指が速く回らない時の練習方法
先月は学校の試験があってお休みしていたので、少し久しぶりになった大学生のレッスン。
彼女は、おうちで音出しができることもあり、部活に行っていない間も、様々な基礎練習をコツコツと続けていたようです。
その中で、指を速く回すため、運指の練習をしていた時に、どうしてもテンポがこれ以上上げられない…という状況に陥ってしまったそうで、今日はその悩みを一番に解決したい、と言われました。
テンポが上げられなくなった…!
基礎練習や曲の中で細かいフレーズが出てきた時に、どのような練習をしていますか。
私は、付点練習(付点八分音符と十六分音符・十六分音符と付点八分音符)を必ずやります。
先日、お話をする機会があった指導者の方は、「僕は付点練習が嫌いなので、いろいろなアーティキュレーションで練習していますね」とおっしゃっていました。
いずれにせよ、「メトロノームをかけて、指や音をしっかり意識しながら練習する」ということに、変わりはありません。

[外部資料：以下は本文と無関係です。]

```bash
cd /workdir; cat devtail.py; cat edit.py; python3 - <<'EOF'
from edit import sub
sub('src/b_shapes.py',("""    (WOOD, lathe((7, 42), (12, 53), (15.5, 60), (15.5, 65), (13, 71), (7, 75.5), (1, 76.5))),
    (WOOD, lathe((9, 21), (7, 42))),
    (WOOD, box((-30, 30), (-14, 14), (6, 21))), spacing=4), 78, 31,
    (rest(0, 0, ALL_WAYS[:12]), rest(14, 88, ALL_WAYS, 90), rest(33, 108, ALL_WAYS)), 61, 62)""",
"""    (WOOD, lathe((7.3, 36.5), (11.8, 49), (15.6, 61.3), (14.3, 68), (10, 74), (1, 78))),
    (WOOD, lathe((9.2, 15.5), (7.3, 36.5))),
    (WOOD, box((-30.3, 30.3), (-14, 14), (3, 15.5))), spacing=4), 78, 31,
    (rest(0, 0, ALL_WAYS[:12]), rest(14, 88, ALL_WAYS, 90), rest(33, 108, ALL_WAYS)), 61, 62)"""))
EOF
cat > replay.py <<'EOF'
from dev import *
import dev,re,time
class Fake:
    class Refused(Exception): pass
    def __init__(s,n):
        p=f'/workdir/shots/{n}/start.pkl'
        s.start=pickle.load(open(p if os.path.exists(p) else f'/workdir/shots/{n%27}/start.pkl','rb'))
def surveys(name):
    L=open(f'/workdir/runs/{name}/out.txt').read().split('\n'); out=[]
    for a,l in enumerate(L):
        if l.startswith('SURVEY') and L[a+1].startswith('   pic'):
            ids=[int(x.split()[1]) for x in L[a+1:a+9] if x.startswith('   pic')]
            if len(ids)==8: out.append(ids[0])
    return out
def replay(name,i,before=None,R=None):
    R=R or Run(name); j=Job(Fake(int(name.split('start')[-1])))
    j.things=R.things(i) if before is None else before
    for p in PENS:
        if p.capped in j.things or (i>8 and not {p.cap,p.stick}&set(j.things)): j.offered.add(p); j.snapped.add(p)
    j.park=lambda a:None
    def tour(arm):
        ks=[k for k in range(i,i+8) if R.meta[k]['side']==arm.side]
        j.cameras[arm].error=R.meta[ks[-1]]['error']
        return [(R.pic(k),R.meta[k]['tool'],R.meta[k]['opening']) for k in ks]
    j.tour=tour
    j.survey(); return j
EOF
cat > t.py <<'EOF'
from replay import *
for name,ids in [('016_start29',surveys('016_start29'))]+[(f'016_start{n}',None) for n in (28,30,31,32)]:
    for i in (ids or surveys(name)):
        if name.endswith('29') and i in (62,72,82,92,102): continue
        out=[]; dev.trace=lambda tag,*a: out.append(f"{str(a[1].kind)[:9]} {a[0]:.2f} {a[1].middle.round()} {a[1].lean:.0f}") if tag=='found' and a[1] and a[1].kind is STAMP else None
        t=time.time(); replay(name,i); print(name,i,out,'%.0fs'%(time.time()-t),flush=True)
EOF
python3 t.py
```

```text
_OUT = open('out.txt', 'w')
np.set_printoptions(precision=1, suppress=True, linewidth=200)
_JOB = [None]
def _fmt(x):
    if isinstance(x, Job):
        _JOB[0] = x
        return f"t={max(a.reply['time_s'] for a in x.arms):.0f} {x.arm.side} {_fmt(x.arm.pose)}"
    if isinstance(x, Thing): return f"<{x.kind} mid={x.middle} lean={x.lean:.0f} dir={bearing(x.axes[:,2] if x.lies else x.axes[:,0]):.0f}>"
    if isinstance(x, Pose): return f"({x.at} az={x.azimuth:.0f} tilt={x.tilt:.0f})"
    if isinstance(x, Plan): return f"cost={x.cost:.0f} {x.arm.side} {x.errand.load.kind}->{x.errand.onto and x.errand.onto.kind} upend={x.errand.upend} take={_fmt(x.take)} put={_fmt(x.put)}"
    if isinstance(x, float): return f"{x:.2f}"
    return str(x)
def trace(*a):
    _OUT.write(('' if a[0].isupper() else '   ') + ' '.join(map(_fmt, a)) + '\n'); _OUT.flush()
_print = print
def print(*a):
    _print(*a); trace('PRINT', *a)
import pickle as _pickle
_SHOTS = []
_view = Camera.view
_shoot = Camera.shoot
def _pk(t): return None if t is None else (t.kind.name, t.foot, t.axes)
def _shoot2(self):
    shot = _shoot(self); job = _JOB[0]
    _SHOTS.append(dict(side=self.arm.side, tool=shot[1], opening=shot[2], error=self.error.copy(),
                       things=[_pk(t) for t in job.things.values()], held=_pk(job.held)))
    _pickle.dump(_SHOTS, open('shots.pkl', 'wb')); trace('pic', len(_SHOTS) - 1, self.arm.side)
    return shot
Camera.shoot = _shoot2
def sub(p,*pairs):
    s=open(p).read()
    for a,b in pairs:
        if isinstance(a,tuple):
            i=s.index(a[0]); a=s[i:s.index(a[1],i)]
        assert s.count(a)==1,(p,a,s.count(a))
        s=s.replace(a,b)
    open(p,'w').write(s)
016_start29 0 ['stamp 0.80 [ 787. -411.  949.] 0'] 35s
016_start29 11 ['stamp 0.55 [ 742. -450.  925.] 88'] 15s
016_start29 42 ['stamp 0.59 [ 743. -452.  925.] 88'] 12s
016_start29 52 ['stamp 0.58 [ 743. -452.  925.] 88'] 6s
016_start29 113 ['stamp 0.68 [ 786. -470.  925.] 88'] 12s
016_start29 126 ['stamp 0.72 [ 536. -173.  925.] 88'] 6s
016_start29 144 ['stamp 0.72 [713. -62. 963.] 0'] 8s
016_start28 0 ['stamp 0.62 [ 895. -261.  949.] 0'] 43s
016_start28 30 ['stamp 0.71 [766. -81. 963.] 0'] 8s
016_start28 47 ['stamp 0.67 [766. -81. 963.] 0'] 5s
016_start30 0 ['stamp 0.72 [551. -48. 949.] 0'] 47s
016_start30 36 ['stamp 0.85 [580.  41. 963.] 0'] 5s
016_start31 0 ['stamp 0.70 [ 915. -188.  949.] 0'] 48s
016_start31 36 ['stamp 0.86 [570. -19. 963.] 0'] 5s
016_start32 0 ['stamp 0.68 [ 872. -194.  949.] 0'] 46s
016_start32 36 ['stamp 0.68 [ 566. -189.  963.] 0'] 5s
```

ゆっくりなテンポから運指練習を始め、できたら1つテンポを上げる…という繰り返しで、「テンポを上げてできなければ、1つ前のテンポに戻して、安定して吹けるようになったら、先へ行く」のが基本ですが、あるテンポまで来ると、先の大学生の悩みのように「前のテンポでは吹けるけれども、このテンポでは全くできない」という速さに到達します。
これがいわゆる『テンポの壁』です。
この壁は越えられるのでしょうか。
テンポの壁を越えるために
一言で言うと「越えられます」。
ただし、少し時間がかかると思って下さい。
ここからは、私が実践している壁の越え方です。
先程、「テンポを上げてできなければ、1つ前のテンポに戻して、安定して吹けるようになったら、先へ行く」とお話しましたが、壁に当たってしまった場合は、思い切ってテンポを落とします。
楽器の持ち方、腕・指の力、姿勢。
余裕を持って吹ける速さで、それらを意識します。
テンポが上がってくると、「とにかく指を回す」ということに集中しがちで、特に指に力が入りやすくなります。
力が入れば当然動きは悪くなるわけで、ゆっくりなテンポを設定し、「力を抜いた状態で動かすこと」を指に覚え込ませることが、この練習の目的です。
覚え込ませるわけなので、1・2回ちょっろっと吹くだけでは駄目です。
1回の練習時間もさることながら、何日かにわたってやった方がいいでしょう。
その間は、一切テンポは上げません。
次のステップへ
無駄のない運指ができていると思えたら、通常のテンポ練習に戻し、速さを上げていきます。
この時にも、もちろん指の力や楽器の持ち方に気を配ることを忘れずに。
ゆっくりで吹いていた時と同じようにできていなければ、意味がありません。
できたらテンポを上げますが、この時の上限は「全くできなかったテンポの1つ前」にしましょう。
その速さで、ひたすら練習をします。
「もう完璧なんだけどなー」と思ったとしても、数日間は続けて下さい。
そこでやっと、できなかったテンポに挑戦します。
「すらすらっと吹ける!」「まだ引っかかるけど、前より吹ける!」であれば、練習の成果が出ています。
「え、何も変わらないんだけど…」ということなら、また1つ前のテンポでの練習に戻してみて、指に力が入っていないか、無駄な動きをしていないかをチェックして下さい。
時間はかかりますが、続ければ必ずできるようになります。
やったらやった分、身につきます
速い指回しにしろ、タンギングにしろ、持って生まれたものがあって、苦労せずにできる人もいます。
一方、「いくら練習しても、どうしてもできない」という人もいます。
しかし、楽器を初めて持った時には想像もできなかったことを、今はやっているはずです。
それは、きちんとした練習を積み重ねたから。
組み立てさえおぼつかず、リードをつけるのに苦労し、曲なんて吹けるのだろうか…と思っていた時より、確実に前に進んだから、今の悩みがあるのです。
「全くできない…」をその都度突破して、いつか「あの時は大変だったー」と言えるよう、地力を鍛えていって下さい。
運指練習は、やればやった分、きちんと成果が出ますよ。